Me and This Houseplant-Ms. Calathea: You Can Grow That!
I’m going to tell you a story.
It may be a story that you’ve experienced yourself.
With your own picky houseplant that obviously has a mind of its own.
So I get this houseplant a few years ago. Gorgeous—right! Ms. Calathea pulled me in with her fabulous leaves, and I took her home.
(Healthy Houseplants.com)
All things are good at first. I’m watering her—feeding her some good organic houseplant food, and then one day she is obviously starting to struggle some. Her leaf tips start to burn. And she needs watering constantly. She basically communicates that she wants a bigger pot, so I oblige.
https://www.healthyhouseplants.com/why-are-the-tips-of-your-houseplan
Ms. Calathea responds by growing even more gorgeous than before! I was so happy that I’d listened and repotted her.
So one day when she’s starting to dry out again, I think, it’s time to repot you. I didn’t hear anything from her, but I figured I’d take things into my own hands (yes, pun intended) and go get a pot and repot her.
So I do.
Ms. Calathea is silent during the process, and I’m thinking at the back of my mind, she doesn’t like this new pot. I think she’s pouting. But what’s not to love with this new container? It’s bigger. It’s even more gorgeous. It’ll give her more root room, and I won’t have to water her constantly.

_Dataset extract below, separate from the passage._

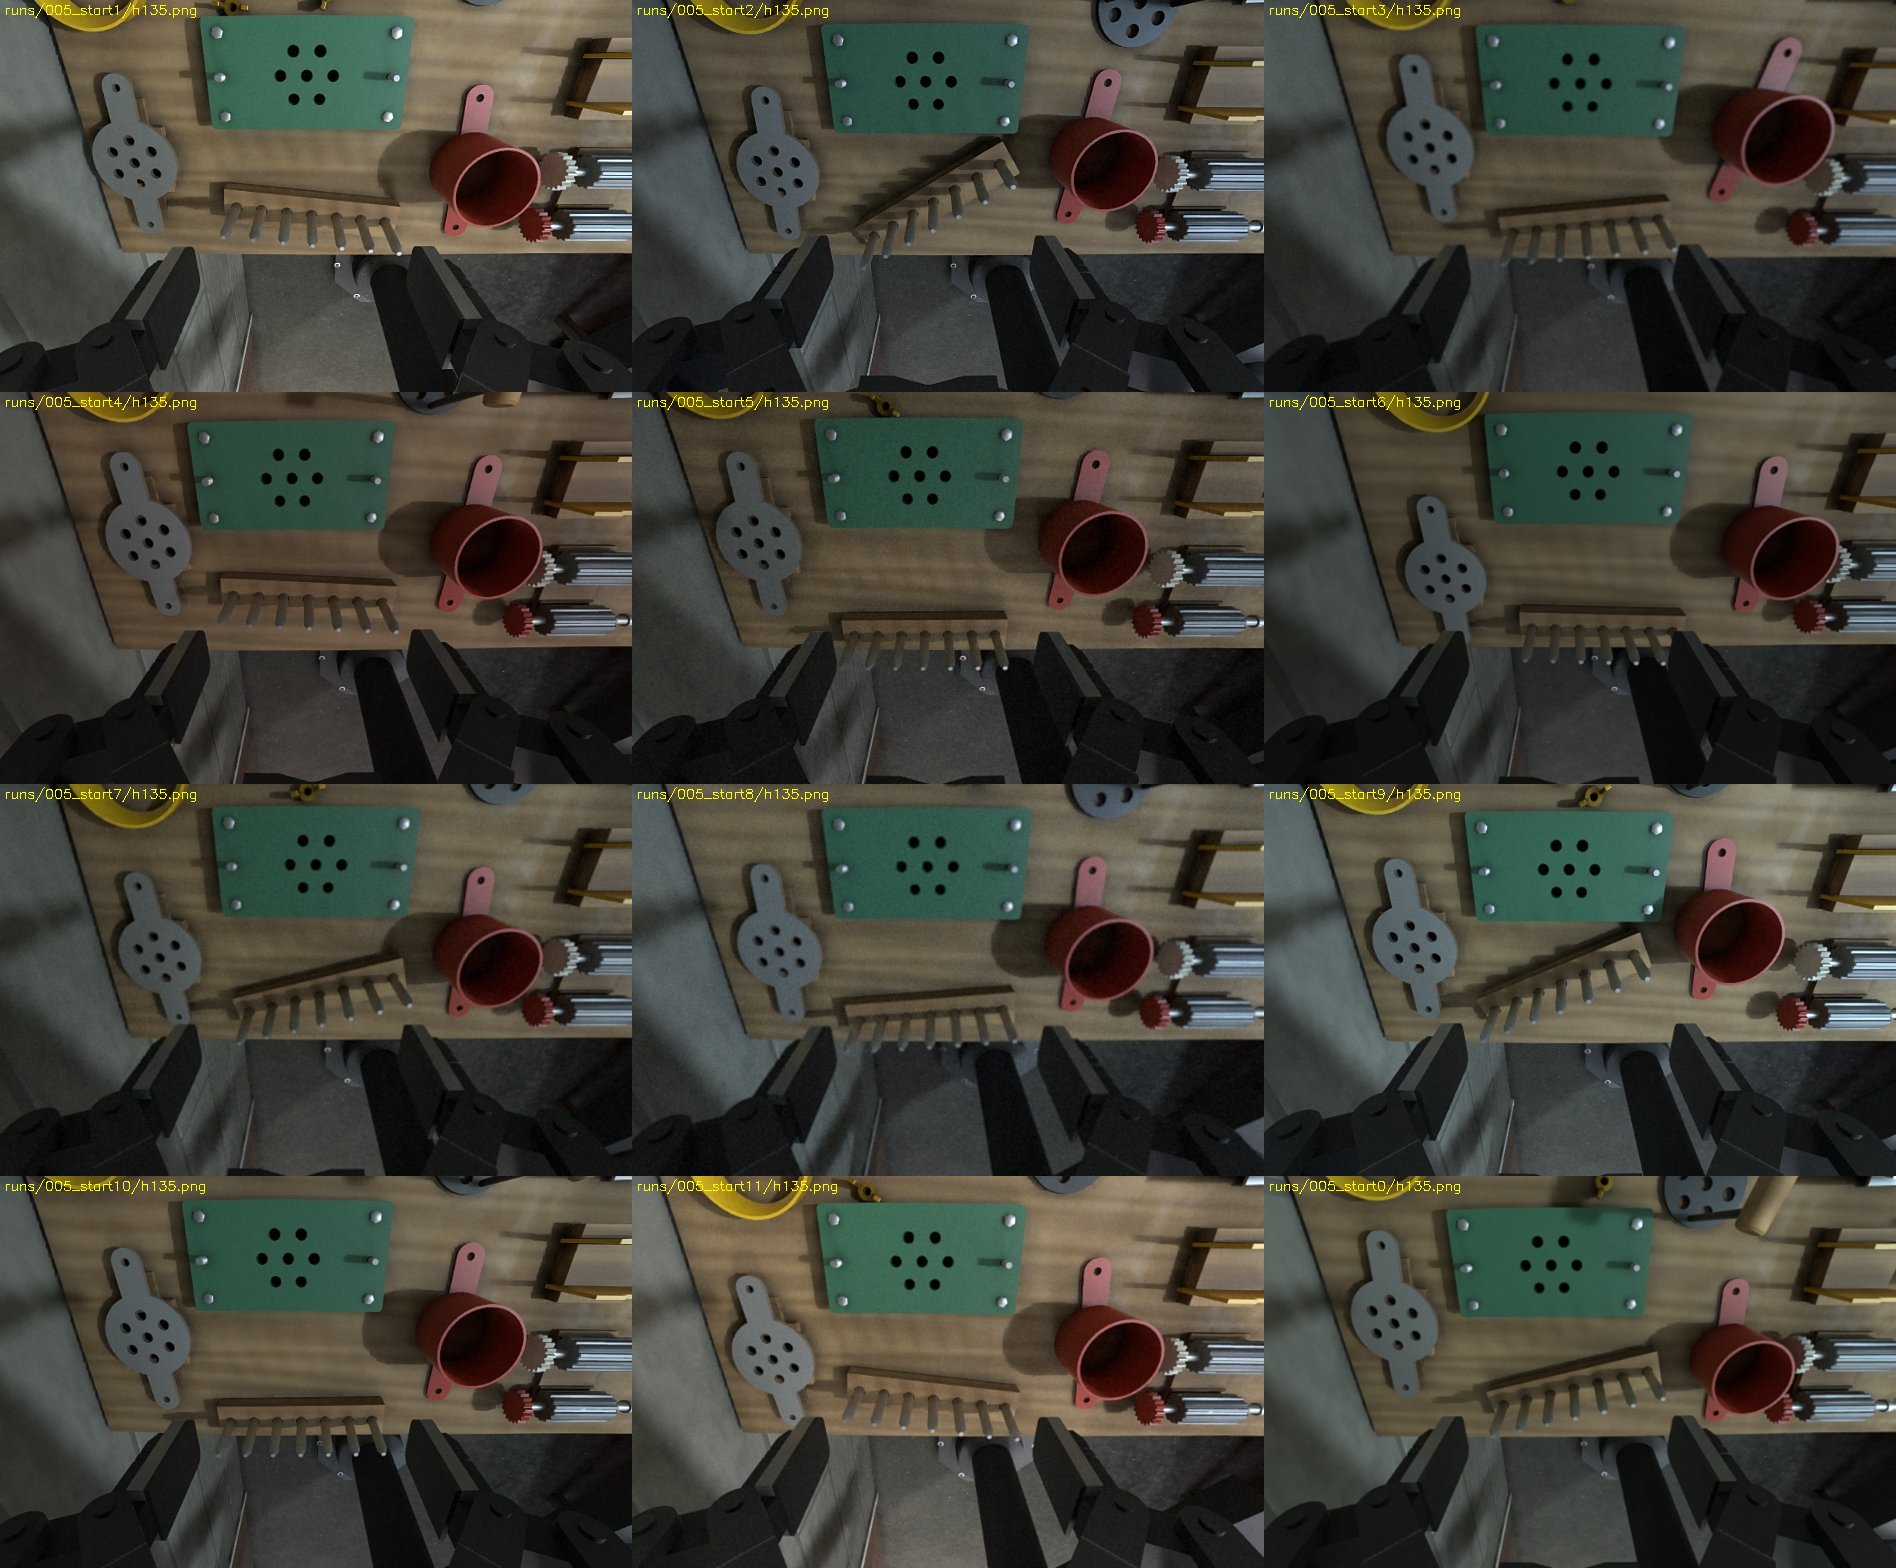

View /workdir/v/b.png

Boy, did she not like the new pot. She responded to the fact that she hadn’t told me to repot her by becoming riddled with brown leaf tips. And then she started to die.
Sigh.
I was understandably distraught.
Here I was trying to make things better for her, and it looked like I was going to kill Ms. Calathea with kindness.
(HealthyHouseplants.com)
Then I realized. She wanted to go back into the prior pot.
So I repotted Ms. Calathea into that same pot. And you know what! She responded by immediately springing back to life—throwing on new leaves. Here she is above just two weeks after repotting—when prior the only thing left was that one bedraggled leaf.
I originally kept that leaf on there, because in order to regenerate and be saved, a plant needs at least one leaf to photosynthesize. So if you’re ever trying to revive an ailing plant, don’t cut off all the yucky leaves!
Now I’m keeping that leaf on to show you how bad she looked. And I think I’m keeping that leaf on to remind me to listen to her first. Because she’s obviously the bossy, cantankerous sort.
What is it about me and this houseplant? It looks like it’s about me and learning to listen to my houseplants even more than I do now.
I think Ms. Calathea likes the daily attention. That’s why she likes the smaller pot.
We’ll see what she wants next. I’m hearing a call for fertilizer…..So I better go before someone throws a fit….
Do you have a houseplant that has a mind of his or her own?